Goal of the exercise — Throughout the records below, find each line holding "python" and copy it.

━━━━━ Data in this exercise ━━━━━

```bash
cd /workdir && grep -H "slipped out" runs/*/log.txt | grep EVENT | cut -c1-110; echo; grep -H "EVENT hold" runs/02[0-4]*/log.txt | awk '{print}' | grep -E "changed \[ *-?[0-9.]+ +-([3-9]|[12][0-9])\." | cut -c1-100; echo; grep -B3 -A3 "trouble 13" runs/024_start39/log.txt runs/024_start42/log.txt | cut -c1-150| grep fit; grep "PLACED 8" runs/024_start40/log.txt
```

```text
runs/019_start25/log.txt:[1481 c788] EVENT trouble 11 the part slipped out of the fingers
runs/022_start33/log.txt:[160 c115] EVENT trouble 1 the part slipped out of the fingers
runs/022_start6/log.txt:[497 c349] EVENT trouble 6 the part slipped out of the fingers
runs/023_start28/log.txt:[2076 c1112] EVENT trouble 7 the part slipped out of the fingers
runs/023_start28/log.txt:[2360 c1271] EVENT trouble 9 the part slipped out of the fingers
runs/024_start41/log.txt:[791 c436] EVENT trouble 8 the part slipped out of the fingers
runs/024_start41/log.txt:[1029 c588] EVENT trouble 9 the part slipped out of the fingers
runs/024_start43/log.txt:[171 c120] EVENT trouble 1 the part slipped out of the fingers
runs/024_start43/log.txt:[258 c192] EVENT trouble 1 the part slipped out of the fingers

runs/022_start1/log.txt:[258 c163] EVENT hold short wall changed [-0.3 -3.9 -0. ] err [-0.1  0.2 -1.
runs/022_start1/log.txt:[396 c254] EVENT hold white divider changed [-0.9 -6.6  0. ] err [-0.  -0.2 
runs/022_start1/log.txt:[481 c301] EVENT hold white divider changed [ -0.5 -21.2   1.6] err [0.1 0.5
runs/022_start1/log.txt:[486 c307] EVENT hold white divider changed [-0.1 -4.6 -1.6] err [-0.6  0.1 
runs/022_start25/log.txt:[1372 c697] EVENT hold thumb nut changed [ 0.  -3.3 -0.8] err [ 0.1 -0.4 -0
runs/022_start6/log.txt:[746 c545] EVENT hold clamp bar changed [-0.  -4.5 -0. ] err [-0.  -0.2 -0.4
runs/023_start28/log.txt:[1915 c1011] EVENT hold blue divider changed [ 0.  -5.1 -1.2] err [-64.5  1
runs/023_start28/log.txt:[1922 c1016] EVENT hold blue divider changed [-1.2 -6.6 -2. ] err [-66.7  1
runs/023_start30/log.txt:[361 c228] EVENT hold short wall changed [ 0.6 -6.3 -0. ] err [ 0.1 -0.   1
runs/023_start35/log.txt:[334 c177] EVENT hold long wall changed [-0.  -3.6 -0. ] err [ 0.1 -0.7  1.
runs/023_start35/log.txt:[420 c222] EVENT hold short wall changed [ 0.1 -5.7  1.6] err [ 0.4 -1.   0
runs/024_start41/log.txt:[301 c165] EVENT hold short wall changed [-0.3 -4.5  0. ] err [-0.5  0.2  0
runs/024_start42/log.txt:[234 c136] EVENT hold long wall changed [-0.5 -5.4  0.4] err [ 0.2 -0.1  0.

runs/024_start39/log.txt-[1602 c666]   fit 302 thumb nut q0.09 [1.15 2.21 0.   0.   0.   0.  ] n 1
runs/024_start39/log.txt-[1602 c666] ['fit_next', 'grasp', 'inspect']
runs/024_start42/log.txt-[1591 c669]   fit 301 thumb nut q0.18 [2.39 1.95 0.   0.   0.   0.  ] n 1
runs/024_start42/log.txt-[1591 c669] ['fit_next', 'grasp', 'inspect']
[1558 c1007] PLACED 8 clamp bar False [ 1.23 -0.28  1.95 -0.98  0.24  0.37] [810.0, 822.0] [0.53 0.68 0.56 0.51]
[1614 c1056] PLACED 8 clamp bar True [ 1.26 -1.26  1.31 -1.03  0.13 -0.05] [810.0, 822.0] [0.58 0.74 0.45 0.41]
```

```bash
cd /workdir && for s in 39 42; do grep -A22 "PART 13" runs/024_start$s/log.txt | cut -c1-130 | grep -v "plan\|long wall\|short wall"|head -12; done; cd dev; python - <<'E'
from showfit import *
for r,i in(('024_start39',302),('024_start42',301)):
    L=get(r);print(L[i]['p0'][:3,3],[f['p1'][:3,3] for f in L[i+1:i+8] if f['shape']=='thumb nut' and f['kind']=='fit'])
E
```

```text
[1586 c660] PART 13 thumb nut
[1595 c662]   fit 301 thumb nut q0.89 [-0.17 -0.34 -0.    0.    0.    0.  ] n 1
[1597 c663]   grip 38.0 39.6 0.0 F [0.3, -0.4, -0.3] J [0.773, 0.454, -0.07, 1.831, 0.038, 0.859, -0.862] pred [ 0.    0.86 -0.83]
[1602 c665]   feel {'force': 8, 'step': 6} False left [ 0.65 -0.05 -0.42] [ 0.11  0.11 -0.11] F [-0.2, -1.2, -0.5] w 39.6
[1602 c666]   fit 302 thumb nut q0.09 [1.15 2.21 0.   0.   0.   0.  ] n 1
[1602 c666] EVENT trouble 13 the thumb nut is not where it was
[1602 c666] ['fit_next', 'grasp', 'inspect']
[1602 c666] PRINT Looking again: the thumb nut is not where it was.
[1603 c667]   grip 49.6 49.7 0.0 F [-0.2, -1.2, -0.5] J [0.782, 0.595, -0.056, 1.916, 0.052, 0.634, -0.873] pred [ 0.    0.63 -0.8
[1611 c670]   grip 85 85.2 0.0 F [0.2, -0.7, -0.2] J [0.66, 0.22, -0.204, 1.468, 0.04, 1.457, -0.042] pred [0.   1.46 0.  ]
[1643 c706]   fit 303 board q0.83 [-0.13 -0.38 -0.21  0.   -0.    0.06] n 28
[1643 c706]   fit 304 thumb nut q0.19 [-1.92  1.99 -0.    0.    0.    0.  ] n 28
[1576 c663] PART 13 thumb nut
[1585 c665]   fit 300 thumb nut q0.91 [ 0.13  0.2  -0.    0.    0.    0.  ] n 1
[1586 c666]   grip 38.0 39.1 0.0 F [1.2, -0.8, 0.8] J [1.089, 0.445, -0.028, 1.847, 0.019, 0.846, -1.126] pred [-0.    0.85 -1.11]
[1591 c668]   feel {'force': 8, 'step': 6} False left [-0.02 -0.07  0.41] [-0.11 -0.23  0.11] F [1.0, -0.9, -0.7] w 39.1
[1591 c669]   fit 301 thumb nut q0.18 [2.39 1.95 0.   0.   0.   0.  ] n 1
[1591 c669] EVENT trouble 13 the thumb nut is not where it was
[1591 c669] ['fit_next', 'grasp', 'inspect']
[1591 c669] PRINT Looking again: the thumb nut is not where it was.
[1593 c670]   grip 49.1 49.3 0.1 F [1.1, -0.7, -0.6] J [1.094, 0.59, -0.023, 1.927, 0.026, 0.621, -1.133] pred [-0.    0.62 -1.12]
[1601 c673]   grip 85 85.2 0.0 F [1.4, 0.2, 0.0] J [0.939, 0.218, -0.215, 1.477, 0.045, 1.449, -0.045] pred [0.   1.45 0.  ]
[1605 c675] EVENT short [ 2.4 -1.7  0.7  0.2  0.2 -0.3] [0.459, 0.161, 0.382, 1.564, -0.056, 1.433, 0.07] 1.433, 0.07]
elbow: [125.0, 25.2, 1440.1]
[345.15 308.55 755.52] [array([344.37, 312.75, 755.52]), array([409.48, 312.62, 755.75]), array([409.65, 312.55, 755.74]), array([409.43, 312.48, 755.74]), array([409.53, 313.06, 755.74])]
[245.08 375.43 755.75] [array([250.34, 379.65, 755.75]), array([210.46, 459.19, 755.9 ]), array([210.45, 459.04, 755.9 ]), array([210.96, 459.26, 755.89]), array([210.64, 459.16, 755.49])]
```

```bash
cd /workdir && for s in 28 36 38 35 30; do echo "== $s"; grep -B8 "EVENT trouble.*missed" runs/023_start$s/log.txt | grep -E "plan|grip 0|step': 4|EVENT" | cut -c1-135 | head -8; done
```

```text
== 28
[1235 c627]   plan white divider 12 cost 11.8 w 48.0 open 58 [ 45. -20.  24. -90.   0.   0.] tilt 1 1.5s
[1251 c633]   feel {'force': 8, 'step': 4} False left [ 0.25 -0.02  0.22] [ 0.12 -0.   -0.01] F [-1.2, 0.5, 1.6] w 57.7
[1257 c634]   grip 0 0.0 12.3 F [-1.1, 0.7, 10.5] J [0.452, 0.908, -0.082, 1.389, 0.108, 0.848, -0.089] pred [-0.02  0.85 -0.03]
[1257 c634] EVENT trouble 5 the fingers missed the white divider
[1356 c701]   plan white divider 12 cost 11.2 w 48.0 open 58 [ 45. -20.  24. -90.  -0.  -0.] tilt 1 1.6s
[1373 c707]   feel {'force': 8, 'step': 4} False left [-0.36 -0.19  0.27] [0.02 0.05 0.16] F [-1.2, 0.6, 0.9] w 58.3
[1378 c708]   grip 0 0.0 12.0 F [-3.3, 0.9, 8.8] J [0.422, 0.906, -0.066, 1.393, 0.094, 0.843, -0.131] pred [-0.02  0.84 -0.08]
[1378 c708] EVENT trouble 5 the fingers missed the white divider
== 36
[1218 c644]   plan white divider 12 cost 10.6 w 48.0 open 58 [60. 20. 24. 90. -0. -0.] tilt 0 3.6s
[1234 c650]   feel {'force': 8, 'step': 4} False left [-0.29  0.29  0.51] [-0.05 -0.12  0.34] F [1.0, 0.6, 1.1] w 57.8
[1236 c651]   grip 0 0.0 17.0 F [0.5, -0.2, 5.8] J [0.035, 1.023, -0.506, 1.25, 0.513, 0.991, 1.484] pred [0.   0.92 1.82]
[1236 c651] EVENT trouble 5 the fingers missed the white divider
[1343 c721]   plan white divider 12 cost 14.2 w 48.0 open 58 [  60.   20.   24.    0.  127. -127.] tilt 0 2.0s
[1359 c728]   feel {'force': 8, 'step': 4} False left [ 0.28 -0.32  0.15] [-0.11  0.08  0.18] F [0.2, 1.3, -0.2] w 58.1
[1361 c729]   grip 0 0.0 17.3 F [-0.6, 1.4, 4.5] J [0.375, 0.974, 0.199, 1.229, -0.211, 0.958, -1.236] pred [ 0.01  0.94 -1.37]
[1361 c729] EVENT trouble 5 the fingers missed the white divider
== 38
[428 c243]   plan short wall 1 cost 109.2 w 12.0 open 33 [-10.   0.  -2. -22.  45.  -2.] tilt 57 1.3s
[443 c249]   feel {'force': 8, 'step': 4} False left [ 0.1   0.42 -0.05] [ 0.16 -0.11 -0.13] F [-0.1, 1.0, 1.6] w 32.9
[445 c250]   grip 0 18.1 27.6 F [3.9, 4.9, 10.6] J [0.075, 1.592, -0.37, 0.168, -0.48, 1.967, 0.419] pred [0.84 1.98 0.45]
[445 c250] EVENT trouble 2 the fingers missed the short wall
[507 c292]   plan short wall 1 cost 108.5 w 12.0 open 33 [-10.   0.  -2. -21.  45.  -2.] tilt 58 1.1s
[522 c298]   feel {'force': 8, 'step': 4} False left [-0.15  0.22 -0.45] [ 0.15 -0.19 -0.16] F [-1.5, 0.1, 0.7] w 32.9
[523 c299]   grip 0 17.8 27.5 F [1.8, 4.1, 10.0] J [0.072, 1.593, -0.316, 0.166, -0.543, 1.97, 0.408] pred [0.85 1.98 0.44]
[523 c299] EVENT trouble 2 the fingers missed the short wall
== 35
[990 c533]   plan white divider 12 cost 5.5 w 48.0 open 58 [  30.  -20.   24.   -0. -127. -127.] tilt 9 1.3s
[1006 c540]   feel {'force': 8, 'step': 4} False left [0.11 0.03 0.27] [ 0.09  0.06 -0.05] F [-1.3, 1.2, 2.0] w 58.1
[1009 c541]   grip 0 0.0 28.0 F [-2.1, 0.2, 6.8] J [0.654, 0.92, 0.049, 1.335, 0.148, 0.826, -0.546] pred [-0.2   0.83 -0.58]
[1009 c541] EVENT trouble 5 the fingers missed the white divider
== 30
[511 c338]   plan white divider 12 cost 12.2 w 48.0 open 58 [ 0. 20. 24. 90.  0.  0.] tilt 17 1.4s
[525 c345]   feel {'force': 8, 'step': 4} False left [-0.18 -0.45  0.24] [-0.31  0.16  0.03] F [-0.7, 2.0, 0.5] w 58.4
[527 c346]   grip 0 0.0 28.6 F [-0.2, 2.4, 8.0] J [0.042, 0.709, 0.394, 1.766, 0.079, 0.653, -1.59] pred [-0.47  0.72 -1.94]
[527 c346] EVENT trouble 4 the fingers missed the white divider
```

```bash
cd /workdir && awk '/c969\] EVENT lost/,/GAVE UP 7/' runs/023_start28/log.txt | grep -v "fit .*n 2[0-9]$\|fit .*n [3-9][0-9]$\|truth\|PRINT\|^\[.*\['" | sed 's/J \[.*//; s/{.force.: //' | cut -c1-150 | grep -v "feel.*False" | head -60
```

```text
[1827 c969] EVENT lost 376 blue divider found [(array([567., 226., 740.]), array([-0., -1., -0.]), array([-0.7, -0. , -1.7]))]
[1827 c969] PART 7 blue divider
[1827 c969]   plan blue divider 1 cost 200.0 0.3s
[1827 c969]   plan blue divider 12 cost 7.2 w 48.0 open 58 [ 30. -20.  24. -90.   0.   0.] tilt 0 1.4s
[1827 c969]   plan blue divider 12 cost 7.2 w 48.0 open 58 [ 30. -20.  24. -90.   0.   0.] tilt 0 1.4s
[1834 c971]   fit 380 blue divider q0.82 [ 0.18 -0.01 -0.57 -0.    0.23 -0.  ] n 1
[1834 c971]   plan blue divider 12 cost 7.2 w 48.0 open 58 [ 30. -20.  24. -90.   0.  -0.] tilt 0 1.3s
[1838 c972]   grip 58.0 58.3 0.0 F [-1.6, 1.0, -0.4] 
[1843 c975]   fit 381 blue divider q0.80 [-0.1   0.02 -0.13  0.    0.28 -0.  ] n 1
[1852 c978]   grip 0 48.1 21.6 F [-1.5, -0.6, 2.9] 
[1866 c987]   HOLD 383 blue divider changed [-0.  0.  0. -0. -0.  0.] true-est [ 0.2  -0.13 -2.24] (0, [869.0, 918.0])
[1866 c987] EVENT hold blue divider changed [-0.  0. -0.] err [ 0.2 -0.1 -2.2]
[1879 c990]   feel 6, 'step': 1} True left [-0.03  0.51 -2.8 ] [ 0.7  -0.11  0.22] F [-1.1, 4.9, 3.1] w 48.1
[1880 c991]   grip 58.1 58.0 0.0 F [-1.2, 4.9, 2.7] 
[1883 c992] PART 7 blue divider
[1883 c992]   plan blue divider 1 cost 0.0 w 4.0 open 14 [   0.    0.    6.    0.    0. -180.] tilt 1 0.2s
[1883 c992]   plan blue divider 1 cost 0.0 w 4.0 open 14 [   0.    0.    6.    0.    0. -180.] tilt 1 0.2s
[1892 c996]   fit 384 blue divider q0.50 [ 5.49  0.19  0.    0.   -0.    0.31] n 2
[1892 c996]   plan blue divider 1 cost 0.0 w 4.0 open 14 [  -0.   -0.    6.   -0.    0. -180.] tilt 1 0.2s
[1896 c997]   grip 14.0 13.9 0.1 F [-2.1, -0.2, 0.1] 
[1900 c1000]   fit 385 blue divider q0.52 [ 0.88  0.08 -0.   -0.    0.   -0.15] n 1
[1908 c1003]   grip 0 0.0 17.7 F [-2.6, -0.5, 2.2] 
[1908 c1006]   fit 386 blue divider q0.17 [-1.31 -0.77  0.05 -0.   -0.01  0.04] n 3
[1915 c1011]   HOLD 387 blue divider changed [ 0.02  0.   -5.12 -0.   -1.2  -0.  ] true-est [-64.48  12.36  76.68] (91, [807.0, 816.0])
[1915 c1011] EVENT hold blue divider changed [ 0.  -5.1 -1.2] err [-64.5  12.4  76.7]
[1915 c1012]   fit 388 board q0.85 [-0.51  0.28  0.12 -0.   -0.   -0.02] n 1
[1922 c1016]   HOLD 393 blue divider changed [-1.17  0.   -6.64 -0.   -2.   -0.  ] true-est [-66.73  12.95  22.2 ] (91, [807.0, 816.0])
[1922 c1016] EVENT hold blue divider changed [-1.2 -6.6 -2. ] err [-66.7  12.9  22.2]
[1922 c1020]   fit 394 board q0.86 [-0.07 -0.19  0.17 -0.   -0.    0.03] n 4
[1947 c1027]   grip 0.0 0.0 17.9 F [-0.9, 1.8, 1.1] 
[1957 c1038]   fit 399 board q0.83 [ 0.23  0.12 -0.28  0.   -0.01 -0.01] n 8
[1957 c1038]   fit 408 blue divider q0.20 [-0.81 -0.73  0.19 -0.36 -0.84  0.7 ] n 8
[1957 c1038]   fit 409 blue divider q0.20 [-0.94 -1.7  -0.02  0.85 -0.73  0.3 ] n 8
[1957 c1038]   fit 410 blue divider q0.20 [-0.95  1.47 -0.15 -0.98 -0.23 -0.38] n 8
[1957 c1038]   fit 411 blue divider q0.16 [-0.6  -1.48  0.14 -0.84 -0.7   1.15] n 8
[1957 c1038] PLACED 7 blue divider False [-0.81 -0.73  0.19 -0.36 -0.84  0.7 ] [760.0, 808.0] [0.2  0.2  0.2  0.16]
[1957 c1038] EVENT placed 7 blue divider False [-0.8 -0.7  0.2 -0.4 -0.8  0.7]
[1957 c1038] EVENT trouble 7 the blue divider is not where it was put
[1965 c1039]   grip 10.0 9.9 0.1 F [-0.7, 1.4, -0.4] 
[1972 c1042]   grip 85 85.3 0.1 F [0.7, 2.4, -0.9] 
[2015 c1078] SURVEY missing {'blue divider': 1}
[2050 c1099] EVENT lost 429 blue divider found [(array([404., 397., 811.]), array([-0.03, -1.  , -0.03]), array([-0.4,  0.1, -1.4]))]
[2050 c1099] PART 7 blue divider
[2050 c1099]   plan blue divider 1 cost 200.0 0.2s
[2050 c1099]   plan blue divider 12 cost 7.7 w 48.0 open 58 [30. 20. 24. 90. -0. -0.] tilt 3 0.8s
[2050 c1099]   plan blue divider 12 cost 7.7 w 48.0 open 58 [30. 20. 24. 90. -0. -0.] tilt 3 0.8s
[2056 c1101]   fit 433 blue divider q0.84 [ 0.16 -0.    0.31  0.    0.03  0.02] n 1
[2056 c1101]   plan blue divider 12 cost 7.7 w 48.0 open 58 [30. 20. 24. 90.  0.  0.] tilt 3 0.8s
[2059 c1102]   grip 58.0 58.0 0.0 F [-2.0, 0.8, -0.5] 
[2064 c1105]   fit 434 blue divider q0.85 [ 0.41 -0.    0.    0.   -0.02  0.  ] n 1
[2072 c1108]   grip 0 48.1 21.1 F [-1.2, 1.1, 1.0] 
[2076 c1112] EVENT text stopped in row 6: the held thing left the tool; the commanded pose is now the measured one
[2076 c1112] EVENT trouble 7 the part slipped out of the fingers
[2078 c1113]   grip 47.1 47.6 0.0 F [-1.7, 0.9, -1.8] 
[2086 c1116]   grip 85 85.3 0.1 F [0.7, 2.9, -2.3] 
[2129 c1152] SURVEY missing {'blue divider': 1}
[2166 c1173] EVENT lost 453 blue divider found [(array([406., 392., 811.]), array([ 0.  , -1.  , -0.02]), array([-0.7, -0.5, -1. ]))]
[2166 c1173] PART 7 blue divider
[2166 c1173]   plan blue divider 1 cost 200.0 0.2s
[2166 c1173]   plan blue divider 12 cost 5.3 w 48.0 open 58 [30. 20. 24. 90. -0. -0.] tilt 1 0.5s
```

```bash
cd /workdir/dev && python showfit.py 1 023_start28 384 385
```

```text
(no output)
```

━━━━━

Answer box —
cd /workdir && for s in 39 42; do grep -A22 "PART 13" runs/024_start$s/log.txt | cut -c1-130 | grep -v "plan\|long wall\|short wall"|head -12; done; cd dev; python - <<'E'
cd /workdir/dev && python showfit.py 1 023_start28 384 385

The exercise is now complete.